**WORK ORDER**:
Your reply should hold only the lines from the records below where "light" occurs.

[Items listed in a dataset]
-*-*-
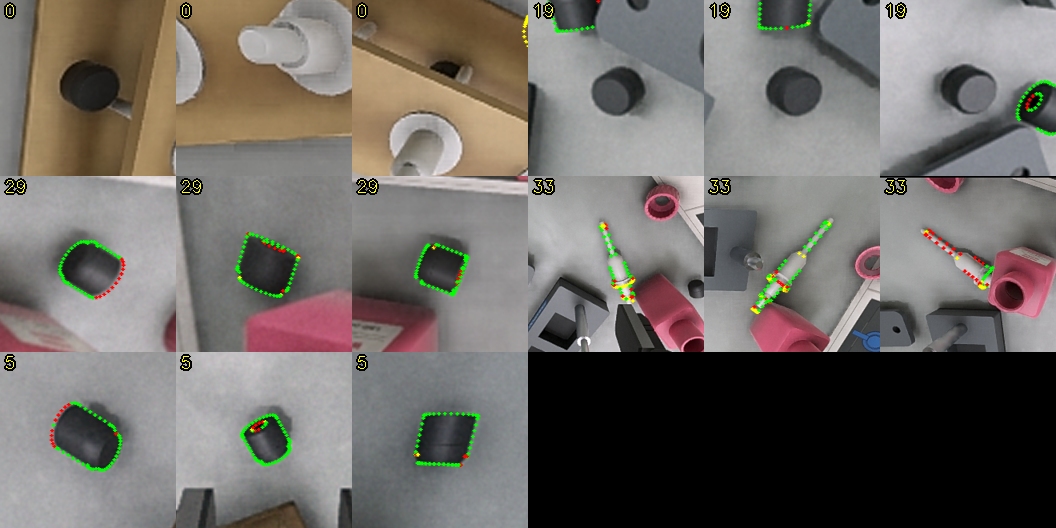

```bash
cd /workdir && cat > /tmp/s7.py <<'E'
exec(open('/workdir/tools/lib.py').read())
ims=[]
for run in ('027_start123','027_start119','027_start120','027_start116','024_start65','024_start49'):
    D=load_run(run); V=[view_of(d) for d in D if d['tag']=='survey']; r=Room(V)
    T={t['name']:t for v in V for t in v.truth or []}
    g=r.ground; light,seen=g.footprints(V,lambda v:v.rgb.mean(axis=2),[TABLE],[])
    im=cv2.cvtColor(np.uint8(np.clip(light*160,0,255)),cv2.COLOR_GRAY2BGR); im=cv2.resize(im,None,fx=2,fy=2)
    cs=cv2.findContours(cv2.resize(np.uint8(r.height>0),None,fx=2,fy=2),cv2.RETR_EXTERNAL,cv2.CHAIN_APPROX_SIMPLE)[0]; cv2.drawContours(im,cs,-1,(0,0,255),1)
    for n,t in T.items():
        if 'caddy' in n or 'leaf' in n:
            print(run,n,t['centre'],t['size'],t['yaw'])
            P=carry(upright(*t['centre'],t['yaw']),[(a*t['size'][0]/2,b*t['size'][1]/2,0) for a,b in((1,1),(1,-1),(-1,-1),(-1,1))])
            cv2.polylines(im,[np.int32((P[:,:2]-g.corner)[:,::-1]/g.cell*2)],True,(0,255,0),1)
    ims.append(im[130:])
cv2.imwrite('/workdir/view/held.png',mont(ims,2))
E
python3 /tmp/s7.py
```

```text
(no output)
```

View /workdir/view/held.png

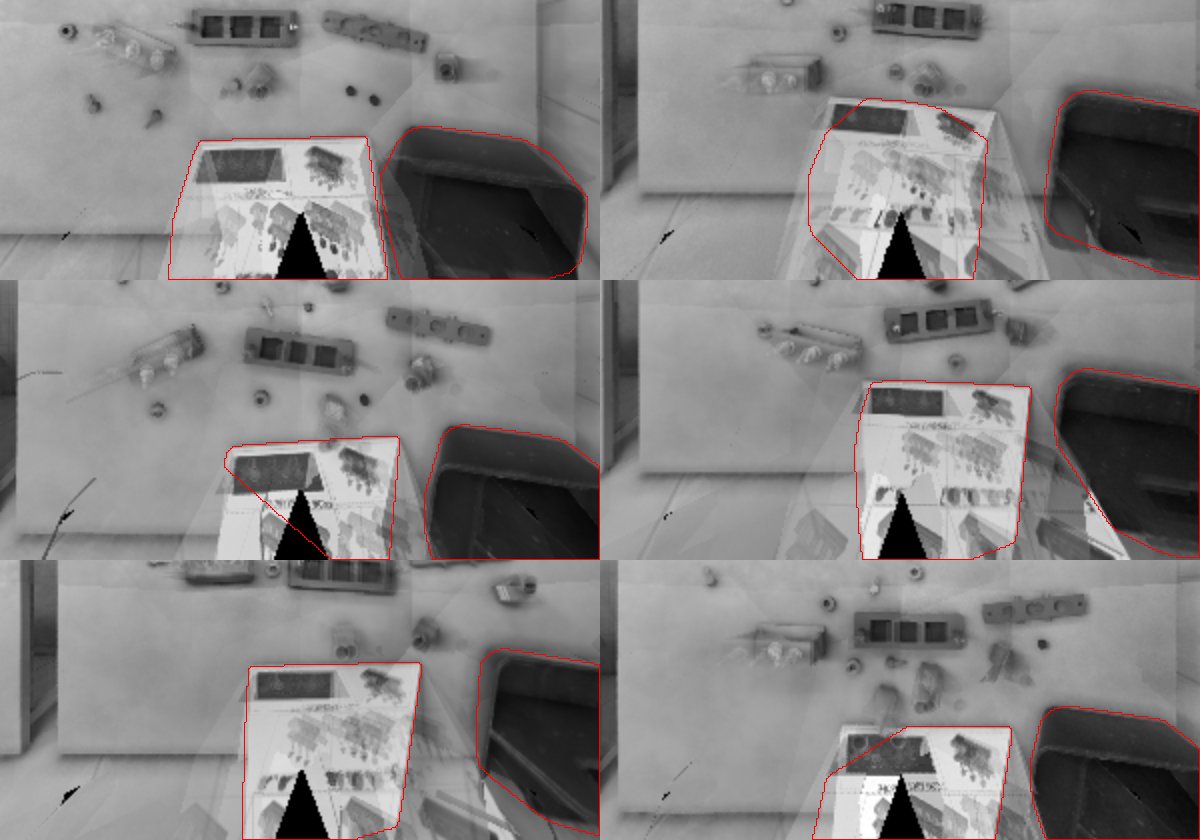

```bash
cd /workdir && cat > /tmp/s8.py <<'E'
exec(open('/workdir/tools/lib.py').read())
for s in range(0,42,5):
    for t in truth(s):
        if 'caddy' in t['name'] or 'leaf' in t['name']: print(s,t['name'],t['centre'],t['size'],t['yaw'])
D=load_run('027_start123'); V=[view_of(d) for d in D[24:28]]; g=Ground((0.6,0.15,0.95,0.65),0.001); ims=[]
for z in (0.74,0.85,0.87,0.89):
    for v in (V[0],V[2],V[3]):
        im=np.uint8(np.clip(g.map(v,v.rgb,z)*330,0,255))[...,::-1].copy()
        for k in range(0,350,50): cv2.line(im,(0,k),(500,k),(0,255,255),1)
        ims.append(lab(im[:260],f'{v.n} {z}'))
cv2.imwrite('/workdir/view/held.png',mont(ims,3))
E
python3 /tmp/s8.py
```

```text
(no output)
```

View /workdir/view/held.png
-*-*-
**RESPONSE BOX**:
    g=r.ground; light,seen=g.footprints(V,lambda v:v.rgb.mean(axis=2),[TABLE],[])
    im=cv2.cvtColor(np.uint8(np.clip(light*160,0,255)),cv2.COLOR_GRAY2BGR); im=cv2.resize(im,None,fx=2,fy=2)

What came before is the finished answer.